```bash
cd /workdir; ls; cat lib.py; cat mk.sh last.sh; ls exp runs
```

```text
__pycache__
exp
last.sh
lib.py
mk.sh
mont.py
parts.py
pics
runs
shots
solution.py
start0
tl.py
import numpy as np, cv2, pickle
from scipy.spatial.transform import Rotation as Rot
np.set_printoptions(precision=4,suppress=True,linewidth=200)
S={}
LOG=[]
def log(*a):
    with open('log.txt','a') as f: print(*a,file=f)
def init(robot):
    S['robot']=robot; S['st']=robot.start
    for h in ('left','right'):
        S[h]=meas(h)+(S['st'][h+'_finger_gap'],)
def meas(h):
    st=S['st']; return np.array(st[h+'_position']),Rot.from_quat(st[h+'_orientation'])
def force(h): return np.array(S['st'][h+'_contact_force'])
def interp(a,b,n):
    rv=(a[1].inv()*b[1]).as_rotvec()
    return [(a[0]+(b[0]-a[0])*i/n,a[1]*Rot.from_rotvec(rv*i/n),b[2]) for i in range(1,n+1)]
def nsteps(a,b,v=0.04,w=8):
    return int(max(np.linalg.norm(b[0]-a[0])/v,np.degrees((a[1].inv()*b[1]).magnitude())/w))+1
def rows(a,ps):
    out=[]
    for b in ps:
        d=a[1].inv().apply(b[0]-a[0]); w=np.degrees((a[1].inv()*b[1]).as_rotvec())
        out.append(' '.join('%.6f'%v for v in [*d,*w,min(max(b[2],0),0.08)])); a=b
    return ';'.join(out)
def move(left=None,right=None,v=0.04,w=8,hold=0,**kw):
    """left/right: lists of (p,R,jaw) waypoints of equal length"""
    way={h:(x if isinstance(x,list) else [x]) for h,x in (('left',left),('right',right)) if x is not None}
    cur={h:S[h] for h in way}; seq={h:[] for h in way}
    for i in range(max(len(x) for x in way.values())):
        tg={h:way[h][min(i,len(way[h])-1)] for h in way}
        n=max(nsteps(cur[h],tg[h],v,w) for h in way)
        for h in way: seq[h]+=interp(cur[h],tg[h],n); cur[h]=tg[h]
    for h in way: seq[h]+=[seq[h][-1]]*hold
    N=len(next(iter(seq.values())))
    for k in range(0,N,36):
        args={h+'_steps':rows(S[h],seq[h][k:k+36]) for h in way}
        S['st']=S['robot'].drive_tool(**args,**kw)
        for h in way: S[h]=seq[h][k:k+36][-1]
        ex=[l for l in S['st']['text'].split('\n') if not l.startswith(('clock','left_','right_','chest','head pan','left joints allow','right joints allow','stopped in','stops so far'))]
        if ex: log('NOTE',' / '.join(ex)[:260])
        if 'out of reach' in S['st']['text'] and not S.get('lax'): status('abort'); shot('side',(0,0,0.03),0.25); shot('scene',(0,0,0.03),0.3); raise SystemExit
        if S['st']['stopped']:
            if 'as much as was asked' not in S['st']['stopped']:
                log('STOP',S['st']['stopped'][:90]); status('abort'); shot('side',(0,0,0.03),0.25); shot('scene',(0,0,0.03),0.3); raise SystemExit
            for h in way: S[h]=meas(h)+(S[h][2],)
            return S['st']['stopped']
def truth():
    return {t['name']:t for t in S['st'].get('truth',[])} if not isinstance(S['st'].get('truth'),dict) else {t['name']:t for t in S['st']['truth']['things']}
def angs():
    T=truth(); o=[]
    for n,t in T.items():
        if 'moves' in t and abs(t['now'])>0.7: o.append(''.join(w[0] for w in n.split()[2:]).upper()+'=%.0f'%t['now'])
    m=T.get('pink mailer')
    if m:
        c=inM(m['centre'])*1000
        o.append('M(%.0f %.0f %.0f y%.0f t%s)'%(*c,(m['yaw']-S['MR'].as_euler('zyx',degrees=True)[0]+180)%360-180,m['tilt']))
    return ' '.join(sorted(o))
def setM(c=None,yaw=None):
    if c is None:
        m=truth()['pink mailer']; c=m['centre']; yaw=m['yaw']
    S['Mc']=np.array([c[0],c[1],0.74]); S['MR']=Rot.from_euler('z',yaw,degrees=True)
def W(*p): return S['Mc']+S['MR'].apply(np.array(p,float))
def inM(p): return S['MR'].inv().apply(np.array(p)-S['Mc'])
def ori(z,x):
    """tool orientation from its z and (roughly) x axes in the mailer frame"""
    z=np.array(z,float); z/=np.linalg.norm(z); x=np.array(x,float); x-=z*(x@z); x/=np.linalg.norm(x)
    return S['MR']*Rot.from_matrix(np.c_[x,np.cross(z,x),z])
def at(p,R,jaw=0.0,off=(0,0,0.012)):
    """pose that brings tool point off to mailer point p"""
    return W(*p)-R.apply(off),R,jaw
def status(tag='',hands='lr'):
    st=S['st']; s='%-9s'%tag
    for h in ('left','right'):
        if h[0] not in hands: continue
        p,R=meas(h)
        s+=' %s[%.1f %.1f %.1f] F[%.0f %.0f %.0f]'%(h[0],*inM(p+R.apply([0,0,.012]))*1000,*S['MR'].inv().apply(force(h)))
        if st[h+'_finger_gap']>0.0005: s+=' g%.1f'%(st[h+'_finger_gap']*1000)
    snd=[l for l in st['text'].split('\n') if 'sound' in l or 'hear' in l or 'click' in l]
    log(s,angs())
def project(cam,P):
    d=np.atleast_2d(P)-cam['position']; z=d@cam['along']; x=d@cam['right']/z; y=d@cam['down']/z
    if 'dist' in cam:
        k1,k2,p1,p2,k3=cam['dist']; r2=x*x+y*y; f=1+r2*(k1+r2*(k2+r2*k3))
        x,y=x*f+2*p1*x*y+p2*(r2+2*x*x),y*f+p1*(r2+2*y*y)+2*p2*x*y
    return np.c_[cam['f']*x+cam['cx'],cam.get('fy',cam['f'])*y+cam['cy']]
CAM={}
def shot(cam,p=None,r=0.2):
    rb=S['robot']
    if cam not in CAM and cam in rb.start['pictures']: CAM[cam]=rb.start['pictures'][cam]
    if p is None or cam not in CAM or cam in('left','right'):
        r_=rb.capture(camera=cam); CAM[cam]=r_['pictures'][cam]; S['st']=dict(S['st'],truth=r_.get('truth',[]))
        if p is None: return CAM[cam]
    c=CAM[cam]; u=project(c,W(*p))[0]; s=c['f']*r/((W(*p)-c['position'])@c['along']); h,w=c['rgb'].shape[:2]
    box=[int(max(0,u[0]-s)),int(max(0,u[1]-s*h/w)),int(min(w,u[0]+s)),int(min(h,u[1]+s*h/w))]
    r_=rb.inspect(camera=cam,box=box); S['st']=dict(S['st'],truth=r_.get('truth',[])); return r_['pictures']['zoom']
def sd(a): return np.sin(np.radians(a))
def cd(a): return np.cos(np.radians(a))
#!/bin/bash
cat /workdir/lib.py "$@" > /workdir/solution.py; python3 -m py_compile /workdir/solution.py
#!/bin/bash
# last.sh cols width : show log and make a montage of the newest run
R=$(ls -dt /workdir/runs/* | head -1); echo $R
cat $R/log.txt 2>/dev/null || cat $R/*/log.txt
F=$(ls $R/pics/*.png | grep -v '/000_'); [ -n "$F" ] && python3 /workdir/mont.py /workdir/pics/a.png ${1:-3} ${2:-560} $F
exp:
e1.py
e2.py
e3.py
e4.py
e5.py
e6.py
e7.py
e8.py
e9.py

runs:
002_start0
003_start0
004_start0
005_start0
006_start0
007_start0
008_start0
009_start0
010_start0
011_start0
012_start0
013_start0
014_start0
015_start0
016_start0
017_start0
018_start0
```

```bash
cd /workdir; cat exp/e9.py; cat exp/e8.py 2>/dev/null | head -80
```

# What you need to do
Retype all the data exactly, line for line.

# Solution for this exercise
```bash
cd /workdir; ls; cat lib.py; cat mk.sh last.sh; ls exp runs
```

```text
__pycache__
exp
last.sh
lib.py
mk.sh
mont.py
parts.py
pics
runs
shots
solution.py
start0
tl.py
import numpy as np, cv2, pickle
from scipy.spatial.transform import Rotation as Rot
np.set_printoptions(precision=4,suppress=True,linewidth=200)
S={}
LOG=[]
def log(*a):
    with open('log.txt','a') as f: print(*a,file=f)
def init(robot):
    S['robot']=robot; S['st']=robot.start
    for h in ('left','right'):
        S[h]=meas(h)+(S['st'][h+'_finger_gap'],)
def meas(h):
    st=S['st']; return np.array(st[h+'_position']),Rot.from_quat(st[h+'_orientation'])
def force(h): return np.array(S['st'][h+'_contact_force'])
def interp(a,b,n):
    rv=(a[1].inv()*b[1]).as_rotvec()
    return [(a[0]+(b[0]-a[0])*i/n,a[1]*Rot.from_rotvec(rv*i/n),b[2]) for i in range(1,n+1)]
def nsteps(a,b,v=0.04,w=8):
    return int(max(np.linalg.norm(b[0]-a[0])/v,np.degrees((a[1].inv()*b[1]).magnitude())/w))+1
def rows(a,ps):
    out=[]
    for b in ps:
        d=a[1].inv().apply(b[0]-a[0]); w=np.degrees((a[1].inv()*b[1]).as_rotvec())
        out.append(' '.join('%.6f'%v for v in [*d,*w,min(max(b[2],0),0.08)])); a=b
    return ';'.join(out)
def move(left=None,right=None,v=0.04,w=8,hold=0,**kw):
    """left/right: lists of (p,R,jaw) waypoints of equal length"""
    way={h:(x if isinstance(x,list) else [x]) for h,x in (('left',left),('right',right)) if x is not None}
    cur={h:S[h] for h in way}; seq={h:[] for h in way}
    for i in range(max(len(x) for x in way.values())):
        tg={h:way[h][min(i,len(way[h])-1)] for h in way}
        n=max(nsteps(cur[h],tg[h],v,w) for h in way)
        for h in way: seq[h]+=interp(cur[h],tg[h],n); cur[h]=tg[h]
    for h in way: seq[h]+=[seq[h][-1]]*hold
    N=len(next(iter(seq.values())))
    for k in range(0,N,36):
        args={h+'_steps':rows(S[h],seq[h][k:k+36]) for h in way}
        S['st']=S['robot'].drive_tool(**args,**kw)
        for h in way: S[h]=seq[h][k:k+36][-1]
        ex=[l for l in S['st']['text'].split('\n') if not l.startswith(('clock','left_','right_','chest','head pan','left joints allow','right joints allow','stopped in','stops so far'))]
        if ex: log('NOTE',' / '.join(ex)[:260])
        if 'out of reach' in S['st']['text'] and not S.get('lax'): status('abort'); shot('side',(0,0,0.03),0.25); shot('scene',(0,0,0.03),0.3); raise SystemExit
        if S['st']['stopped']:
            if 'as much as was asked' not in S['st']['stopped']:
                log('STOP',S['st']['stopped'][:90]); status('abort'); shot('side',(0,0,0.03),0.25); shot('scene',(0,0,0.03),0.3); raise SystemExit
            for h in way: S[h]=meas(h)+(S[h][2],)
            return S['st']['stopped']
def truth():
    return {t['name']:t for t in S['st'].get('truth',[])} if not isinstance(S['st'].get('truth'),dict) else {t['name']:t for t in S['st']['truth']['things']}
def angs():
    T=truth(); o=[]
    for n,t in T.items():
        if 'moves' in t and abs(t['now'])>0.7: o.append(''.join(w[0] for w in n.split()[2:]).upper()+'=%.0f'%t['now'])
    m=T.get('pink mailer')
    if m:
        c=inM(m['centre'])*1000
        o.append('M(%.0f %.0f %.0f y%.0f t%s)'%(*c,(m['yaw']-S['MR'].as_euler('zyx',degrees=True)[0]+180)%360-180,m['tilt']))
    return ' '.join(sorted(o))
def setM(c=None,yaw=None):
    if c is None:
        m=truth()['pink mailer']; c=m['centre']; yaw=m['yaw']
    S['Mc']=np.array([c[0],c[1],0.74]); S['MR']=Rot.from_euler('z',yaw,degrees=True)
def W(*p): return S['Mc']+S['MR'].apply(np.array(p,float))
def inM(p): return S['MR'].inv().apply(np.array(p)-S['Mc'])
def ori(z,x):
    """tool orientation from its z and (roughly) x axes in the mailer frame"""
    z=np.array(z,float); z/=np.linalg.norm(z); x=np.array(x,float); x-=z*(x@z); x/=np.linalg.norm(x)
    return S['MR']*Rot.from_matrix(np.c_[x,np.cross(z,x),z])
def at(p,R,jaw=0.0,off=(0,0,0.012)):
    """pose that brings tool point off to mailer point p"""
    return W(*p)-R.apply(off),R,jaw
def status(tag='',hands='lr'):
    st=S['st']; s='%-9s'%tag
    for h in ('left','right'):
        if h[0] not in hands: continue
        p,R=meas(h)
        s+=' %s[%.1f %.1f %.1f] F[%.0f %.0f %.0f]'%(h[0],*inM(p+R.apply([0,0,.012]))*1000,*S['MR'].inv().apply(force(h)))
        if st[h+'_finger_gap']>0.0005: s+=' g%.1f'%(st[h+'_finger_gap']*1000)
    snd=[l for l in st['text'].split('\n') if 'sound' in l or 'hear' in l or 'click' in l]
    log(s,angs())
def project(cam,P):
    d=np.atleast_2d(P)-cam['position']; z=d@cam['along']; x=d@cam['right']/z; y=d@cam['down']/z
    if 'dist' in cam:
        k1,k2,p1,p2,k3=cam['dist']; r2=x*x+y*y; f=1+r2*(k1+r2*(k2+r2*k3))
        x,y=x*f+2*p1*x*y+p2*(r2+2*x*x),y*f+p1*(r2+2*y*y)+2*p2*x*y
    return np.c_[cam['f']*x+cam['cx'],cam.get('fy',cam['f'])*y+cam['cy']]
CAM={}
def shot(cam,p=None,r=0.2):
    rb=S['robot']
    if cam not in CAM and cam in rb.start['pictures']: CAM[cam]=rb.start['pictures'][cam]
    if p is None or cam not in CAM or cam in('left','right'):
        r_=rb.capture(camera=cam); CAM[cam]=r_['pictures'][cam]; S['st']=dict(S['st'],truth=r_.get('truth',[]))
        if p is None: return CAM[cam]
    c=CAM[cam]; u=project(c,W(*p))[0]; s=c['f']*r/((W(*p)-c['position'])@c['along']); h,w=c['rgb'].shape[:2]
    box=[int(max(0,u[0]-s)),int(max(0,u[1]-s*h/w)),int(min(w,u[0]+s)),int(min(h,u[1]+s*h/w))]
    r_=rb.inspect(camera=cam,box=box); S['st']=dict(S['st'],truth=r_.get('truth',[])); return r_['pictures']['zoom']
def sd(a): return np.sin(np.radians(a))
def cd(a): return np.cos(np.radians(a))
#!/bin/bash
cat /workdir/lib.py "$@" > /workdir/solution.py; python3 -m py_compile /workdir/solution.py
#!/bin/bash
# last.sh cols width : show log and make a montage of the newest run
R=$(ls -dt /workdir/runs/* | head -1); echo $R
cat $R/log.txt 2>/dev/null || cat $R/*/log.txt
F=$(ls $R/pics/*.png | grep -v '/000_'); [ -n "$F" ] && python3 /workdir/mont.py /workdir/pics/a.png ${1:-3} ${2:-560} $F
exp:
e1.py
e2.py
e3.py
e4.py
e5.py
e6.py
e7.py
e8.py
e9.py

runs:
002_start0
003_start0
004_start0
005_start0
006_start0
007_start0
008_start0
009_start0
010_start0
011_start0
012_start0
013_start0
014_start0
015_start0
016_start0
017_start0
018_start0
```

```bash
cd /workdir; cat exp/e9.py; cat exp/e8.py 2>/dev/null | head -80
```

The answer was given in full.